Politics, conflict undermine supply chainsReprints
Ukraine and Thailand pose substantial supply chain exposures, while Taiwan has improved its supply chain resiliency, according to FM Global's 2015 Global Resilience Index, released Tuesday.
The index evaluates three primary factors — economic, risk quality and the supply chain itself — to arrive at its rankings, FM Global said in a statement.
Ukraine saw the largest year-over-year drop in this year's ranking, falling 31 places to 107th due to the nation's conflict with Russia.
“This worsening political risk and a weakened infrastructure are the main negative factors affecting the rank of Europe's largest country” by area, FM Global said in the statement.
Thailand fell 20 places to 82nd due to “poorer perceptions of the country's infrastructure … and the quality of local suppliers as well as a decline in political stability and the quality of fire risk management,” FM Global said.
By contrast, Taiwan climbed 52 places to 37th position on a substantial improvement to its commitment to risk management, both natural hazard and fire, FM Global said.
“This rise shows an increased awareness of the natural hazards and fire risk exposures inherent to the country, the building of new facilities to a higher level of quality and greater acceptance of risk management measures that can better existing protect facilities,” said Bret Ahnell, executive vice president at FM Global.
The U.S is divided into three regions due to its geographical spread presenting different risk exposures.
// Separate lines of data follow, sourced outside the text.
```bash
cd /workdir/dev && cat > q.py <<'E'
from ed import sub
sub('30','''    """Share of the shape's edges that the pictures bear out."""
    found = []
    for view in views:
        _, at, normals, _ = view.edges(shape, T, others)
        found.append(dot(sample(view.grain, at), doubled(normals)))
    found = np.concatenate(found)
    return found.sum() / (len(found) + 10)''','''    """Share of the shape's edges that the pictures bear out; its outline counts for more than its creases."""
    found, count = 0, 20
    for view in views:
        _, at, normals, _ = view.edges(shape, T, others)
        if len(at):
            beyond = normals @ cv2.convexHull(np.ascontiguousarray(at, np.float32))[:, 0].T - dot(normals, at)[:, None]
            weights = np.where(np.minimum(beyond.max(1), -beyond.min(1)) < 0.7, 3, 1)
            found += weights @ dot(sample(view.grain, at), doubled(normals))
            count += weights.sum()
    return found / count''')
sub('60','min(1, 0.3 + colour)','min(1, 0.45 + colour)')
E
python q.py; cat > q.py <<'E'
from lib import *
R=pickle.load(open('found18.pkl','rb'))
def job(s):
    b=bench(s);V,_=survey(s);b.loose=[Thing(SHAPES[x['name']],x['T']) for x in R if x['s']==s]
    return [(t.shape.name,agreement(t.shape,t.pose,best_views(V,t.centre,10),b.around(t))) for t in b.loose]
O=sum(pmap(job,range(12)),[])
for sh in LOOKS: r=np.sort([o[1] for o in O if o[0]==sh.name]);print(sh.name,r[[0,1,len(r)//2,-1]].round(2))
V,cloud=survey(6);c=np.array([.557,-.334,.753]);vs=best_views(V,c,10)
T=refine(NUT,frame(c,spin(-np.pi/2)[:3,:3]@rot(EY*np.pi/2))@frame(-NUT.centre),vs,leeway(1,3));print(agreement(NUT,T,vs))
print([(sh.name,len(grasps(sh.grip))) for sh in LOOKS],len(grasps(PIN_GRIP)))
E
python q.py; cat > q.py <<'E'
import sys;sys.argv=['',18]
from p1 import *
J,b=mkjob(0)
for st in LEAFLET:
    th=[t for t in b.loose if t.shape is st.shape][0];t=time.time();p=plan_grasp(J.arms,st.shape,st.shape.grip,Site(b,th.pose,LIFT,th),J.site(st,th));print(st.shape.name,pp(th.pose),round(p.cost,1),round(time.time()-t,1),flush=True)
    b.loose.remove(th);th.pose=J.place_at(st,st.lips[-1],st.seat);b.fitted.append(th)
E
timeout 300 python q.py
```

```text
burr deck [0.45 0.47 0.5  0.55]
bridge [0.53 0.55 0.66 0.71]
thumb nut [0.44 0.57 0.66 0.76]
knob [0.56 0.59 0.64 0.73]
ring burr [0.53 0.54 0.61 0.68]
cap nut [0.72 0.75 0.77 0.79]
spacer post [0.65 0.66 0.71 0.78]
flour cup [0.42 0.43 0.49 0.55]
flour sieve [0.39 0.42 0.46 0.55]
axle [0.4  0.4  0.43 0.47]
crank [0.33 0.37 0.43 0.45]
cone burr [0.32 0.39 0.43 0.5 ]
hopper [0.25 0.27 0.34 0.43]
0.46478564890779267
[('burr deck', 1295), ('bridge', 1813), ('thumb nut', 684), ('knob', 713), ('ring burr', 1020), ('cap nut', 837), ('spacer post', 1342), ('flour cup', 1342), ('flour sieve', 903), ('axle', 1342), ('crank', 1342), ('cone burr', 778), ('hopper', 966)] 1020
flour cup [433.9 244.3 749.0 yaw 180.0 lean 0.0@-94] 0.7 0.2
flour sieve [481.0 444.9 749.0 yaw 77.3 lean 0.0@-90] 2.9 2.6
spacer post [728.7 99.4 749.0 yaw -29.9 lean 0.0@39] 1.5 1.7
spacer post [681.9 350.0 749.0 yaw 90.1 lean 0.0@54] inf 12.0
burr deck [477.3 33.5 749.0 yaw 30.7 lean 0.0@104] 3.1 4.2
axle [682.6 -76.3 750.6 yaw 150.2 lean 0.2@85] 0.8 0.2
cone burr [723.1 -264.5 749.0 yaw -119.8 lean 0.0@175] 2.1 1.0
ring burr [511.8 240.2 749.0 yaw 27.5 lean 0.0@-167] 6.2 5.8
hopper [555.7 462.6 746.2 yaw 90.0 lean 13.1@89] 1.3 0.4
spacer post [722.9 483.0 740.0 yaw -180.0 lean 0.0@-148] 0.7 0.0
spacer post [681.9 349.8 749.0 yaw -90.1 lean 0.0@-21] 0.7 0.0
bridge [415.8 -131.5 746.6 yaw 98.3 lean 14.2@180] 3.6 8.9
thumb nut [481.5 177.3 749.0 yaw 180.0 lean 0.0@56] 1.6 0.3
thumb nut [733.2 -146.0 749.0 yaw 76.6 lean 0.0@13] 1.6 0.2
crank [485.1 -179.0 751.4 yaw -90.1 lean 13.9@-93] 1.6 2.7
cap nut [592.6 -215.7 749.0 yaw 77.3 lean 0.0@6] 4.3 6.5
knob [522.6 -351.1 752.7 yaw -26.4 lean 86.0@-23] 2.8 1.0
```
Region 3 includes most of the central part of the country and ranks 10th; Region 1, with much of the East Coast, ranks 16th; and Region 2, primarily the West Coast, ranks 21st, according to FM Global.
The most resilient nations are Norway at No. 1, Switzerland, and the Netherlands, while the least resilient are Mauritania, Kyrgyz Republic and — ranking last at 130 — Venezuela.
The index is compiled annually for FM Global, by Oxford, England-based analytics and advisory firm Oxford Metrica.